Foto: Ensemble der Bayerischen Staatsoper in "Giuditta" © W. Hoesl
Text:Roberto Becker, am 19. Dezember 2021
Noch Operette oder doch schon Oper? So ganz klar ist das bei nicht – auch nicht bei Christoph Marthaler. Der hat gerade an der Bayerischen Staatsoper Franz Lehárs „Giuditta“ herausgebracht. Zumindest ist das Titel der Premiere. Aus dieser 1934 mit sensationellem Erfolg in Wien uraufgeführten letzten Lehár-Operette sind vor allem zwei Ohrwürmer fest im kollektiven Gedächtnis verankert: „Freunde, das Lebens ist lebenswert“ und „Meine Lippen, die küssen so heiss“.

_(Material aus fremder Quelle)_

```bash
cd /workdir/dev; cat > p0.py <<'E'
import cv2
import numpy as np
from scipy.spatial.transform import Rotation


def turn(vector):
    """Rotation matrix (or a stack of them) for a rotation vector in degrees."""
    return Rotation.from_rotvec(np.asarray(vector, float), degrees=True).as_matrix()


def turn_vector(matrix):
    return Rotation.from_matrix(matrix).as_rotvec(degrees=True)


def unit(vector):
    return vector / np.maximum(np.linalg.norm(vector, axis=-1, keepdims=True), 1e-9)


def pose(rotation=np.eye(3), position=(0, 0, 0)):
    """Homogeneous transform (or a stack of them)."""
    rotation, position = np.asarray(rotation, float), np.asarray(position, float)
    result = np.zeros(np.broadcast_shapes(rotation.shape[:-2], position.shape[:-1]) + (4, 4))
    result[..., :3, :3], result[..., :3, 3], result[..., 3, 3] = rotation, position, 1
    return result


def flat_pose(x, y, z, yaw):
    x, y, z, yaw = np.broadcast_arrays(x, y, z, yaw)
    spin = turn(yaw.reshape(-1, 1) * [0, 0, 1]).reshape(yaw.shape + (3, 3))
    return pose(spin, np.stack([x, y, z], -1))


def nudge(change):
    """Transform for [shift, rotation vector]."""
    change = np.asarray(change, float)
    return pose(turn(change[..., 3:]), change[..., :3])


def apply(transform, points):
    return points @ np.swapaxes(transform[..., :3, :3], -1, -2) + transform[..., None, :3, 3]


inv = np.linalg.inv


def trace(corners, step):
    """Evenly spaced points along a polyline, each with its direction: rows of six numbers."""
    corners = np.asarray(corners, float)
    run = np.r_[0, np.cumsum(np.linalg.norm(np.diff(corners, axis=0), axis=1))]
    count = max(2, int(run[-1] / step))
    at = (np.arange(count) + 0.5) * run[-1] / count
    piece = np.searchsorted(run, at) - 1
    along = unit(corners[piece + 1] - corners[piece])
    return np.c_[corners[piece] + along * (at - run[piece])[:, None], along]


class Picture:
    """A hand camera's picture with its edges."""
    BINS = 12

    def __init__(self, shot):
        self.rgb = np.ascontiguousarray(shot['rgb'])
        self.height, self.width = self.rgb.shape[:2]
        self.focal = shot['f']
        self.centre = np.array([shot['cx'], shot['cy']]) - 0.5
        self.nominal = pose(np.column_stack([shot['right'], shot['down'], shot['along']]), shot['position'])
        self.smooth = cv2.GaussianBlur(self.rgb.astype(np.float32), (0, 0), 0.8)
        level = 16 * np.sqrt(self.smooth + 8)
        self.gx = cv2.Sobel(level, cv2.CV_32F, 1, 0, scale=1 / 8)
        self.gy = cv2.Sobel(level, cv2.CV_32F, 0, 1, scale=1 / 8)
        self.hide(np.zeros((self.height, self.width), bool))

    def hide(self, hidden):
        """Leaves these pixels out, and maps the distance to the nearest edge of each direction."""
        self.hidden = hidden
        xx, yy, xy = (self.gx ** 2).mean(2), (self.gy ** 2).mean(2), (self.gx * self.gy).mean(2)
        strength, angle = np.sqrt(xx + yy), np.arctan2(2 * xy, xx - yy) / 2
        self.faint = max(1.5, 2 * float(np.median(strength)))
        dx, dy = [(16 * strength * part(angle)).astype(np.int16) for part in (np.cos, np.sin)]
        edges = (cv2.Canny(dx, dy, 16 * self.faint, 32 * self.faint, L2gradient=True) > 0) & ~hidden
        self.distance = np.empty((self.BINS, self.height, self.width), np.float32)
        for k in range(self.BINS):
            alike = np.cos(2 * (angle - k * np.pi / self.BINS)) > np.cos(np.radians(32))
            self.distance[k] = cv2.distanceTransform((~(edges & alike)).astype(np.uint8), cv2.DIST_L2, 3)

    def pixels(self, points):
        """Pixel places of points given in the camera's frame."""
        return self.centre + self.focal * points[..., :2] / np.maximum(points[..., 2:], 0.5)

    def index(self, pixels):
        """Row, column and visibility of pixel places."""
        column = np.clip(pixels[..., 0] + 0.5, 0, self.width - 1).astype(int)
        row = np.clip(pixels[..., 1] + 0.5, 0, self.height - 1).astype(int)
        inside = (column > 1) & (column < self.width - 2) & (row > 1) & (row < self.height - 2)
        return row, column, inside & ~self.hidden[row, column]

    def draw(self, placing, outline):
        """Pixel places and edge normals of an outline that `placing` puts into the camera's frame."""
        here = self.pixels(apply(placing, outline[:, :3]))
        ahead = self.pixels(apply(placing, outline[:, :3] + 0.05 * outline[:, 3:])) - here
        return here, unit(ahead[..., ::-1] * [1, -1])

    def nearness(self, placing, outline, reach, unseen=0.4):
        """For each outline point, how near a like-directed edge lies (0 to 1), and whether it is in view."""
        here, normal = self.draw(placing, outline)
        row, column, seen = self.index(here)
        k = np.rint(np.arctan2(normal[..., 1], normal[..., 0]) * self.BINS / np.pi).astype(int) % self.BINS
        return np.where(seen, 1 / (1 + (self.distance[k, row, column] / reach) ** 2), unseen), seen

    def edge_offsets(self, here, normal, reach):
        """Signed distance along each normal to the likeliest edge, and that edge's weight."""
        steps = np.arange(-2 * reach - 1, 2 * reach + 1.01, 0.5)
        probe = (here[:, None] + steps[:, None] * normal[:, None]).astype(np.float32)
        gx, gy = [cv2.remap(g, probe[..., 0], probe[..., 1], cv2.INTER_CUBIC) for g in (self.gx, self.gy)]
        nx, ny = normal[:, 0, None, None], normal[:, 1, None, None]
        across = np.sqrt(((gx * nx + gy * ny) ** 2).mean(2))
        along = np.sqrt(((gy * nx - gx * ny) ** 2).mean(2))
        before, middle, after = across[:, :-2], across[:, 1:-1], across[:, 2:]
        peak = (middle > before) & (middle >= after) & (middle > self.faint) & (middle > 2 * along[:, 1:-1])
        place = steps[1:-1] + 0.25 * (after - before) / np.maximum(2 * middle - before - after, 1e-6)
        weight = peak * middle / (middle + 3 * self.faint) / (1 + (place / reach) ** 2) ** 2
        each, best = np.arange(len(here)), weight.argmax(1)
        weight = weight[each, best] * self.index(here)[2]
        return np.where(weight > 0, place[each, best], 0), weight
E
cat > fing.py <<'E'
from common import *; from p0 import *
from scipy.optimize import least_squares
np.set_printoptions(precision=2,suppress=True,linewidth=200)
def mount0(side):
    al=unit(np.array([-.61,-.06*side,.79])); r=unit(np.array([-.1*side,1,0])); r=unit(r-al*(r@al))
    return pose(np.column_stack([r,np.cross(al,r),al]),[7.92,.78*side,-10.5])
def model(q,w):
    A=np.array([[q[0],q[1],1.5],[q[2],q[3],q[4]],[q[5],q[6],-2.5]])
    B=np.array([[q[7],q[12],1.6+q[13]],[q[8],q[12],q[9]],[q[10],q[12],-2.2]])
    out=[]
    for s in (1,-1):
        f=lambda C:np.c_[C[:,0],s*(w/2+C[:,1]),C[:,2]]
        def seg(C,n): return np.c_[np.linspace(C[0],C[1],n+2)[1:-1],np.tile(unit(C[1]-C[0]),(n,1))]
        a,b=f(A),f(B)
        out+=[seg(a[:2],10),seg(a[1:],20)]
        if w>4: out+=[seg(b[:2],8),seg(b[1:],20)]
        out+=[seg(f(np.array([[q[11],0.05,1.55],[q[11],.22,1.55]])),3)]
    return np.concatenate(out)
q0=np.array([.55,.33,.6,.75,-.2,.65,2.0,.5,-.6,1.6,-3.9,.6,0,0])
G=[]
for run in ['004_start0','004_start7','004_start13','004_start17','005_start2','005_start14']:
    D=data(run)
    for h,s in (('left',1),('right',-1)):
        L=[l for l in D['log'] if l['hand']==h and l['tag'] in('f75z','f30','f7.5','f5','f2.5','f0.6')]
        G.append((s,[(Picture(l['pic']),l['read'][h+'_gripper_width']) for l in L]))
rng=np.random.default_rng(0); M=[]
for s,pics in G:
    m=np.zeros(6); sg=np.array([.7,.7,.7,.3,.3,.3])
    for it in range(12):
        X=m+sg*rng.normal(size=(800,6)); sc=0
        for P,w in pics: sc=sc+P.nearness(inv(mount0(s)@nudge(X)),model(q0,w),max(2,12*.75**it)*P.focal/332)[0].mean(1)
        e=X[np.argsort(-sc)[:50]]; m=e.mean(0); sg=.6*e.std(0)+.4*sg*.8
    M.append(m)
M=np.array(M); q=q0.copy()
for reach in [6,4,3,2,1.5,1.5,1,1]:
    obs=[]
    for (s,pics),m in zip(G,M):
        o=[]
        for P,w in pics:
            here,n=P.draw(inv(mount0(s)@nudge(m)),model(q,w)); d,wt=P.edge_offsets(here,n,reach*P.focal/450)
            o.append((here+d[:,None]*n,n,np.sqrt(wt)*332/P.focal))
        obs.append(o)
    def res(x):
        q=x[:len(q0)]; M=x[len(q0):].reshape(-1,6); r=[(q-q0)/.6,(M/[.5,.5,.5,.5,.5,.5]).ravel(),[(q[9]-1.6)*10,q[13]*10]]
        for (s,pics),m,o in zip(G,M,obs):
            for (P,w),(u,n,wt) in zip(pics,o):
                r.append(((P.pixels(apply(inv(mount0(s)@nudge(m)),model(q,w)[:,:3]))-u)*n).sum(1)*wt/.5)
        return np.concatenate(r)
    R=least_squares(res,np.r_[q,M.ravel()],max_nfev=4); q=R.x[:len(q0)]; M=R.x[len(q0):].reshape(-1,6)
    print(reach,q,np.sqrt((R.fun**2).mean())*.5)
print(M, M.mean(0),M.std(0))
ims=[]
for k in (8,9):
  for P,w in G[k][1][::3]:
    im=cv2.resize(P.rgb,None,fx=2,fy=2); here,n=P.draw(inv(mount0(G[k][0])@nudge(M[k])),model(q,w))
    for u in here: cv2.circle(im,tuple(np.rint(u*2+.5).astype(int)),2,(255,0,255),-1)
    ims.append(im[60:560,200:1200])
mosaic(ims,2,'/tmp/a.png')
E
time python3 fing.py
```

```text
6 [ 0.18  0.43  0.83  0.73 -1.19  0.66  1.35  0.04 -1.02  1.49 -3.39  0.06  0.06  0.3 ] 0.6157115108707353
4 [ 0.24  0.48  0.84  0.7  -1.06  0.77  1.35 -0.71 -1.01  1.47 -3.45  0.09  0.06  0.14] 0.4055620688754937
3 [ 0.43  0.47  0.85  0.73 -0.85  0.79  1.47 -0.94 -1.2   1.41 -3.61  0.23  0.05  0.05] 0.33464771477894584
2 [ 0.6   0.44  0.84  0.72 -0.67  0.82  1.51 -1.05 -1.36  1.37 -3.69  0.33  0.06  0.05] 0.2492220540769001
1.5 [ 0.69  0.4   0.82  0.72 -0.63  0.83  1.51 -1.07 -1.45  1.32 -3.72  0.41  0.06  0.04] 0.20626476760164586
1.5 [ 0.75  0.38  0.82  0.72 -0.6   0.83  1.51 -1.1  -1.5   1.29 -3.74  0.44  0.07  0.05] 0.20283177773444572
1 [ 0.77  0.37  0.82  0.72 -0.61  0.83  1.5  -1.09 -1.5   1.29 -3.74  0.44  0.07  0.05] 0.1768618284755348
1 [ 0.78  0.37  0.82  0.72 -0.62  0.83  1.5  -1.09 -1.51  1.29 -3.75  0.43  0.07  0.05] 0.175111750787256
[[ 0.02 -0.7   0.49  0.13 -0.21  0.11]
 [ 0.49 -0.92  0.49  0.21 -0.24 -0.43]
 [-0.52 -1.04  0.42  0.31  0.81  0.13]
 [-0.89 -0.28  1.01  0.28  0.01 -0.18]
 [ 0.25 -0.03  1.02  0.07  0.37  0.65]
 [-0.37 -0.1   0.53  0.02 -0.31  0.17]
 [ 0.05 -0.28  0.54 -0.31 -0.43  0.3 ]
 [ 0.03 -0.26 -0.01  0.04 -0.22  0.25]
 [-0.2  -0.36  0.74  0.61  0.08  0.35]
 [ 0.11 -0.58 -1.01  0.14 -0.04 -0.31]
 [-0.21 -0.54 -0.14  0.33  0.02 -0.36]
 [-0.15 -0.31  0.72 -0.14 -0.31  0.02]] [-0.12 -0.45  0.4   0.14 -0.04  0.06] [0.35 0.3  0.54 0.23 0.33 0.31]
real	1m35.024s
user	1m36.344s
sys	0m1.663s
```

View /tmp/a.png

Den Hit, mit dem auch Richard Tauber Erfolge feiert, über das lebenswerte Leben schmettert Daniel Behle in der Rolle des Octavio gleich zu Beginn dieses sonderbaren Abends ziemlich unvermittelt aber mit sicherer Höhe und gut dosierter Leidenschaft über die Rampe in den Saal. Mit dem zweiten Hit entzückt Vida Miknevičiūtė in der Titelpartie einer Barsängerin mit Carmen-Aura und einer etwas klirrend vibrierenden, aber imponierenden Höhe. Dieser Divenauftritt im Zarah-Leander-Format kommt auch beim Publikum im Saal an, das jeden aufschäumenden Lehár-Ton, den Titus Engel dem Bayerischen Staatsorchester entlockt, gierig aufsaugt. Der Saal ist diesmal wieder auf Lücke besetzt, von einem 2G+-Publikum. Dass die Masken richtig sitzen, wird freilich vom erschreckend überkorrekten Aufsichtspersonal, dank der freigelassenen Sitzreihen aktiv überwacht.
Faszinierende Mischung
Aber sei’s drum: Die gute Nachricht ist, dass die Kultur selbst im preußisch Bayern mal nicht als erste dran glauben musste. Aus dem Fluss von Musik und Bühnengeschehen riss das gleichwohl nicht. Das hatte nämlich schon Marthaler gründlich zerlegt, mit Zeitgenossen des Königs der silbernen Operettenära angereichert und neu zusammengesetzt. Zu einem Stück Marthaler-Theater mit Musik für das er all seine bewährten (man könnte auch sagen abgenutzten) und zigfach durchdeklinierten Stilmittel einsetzt.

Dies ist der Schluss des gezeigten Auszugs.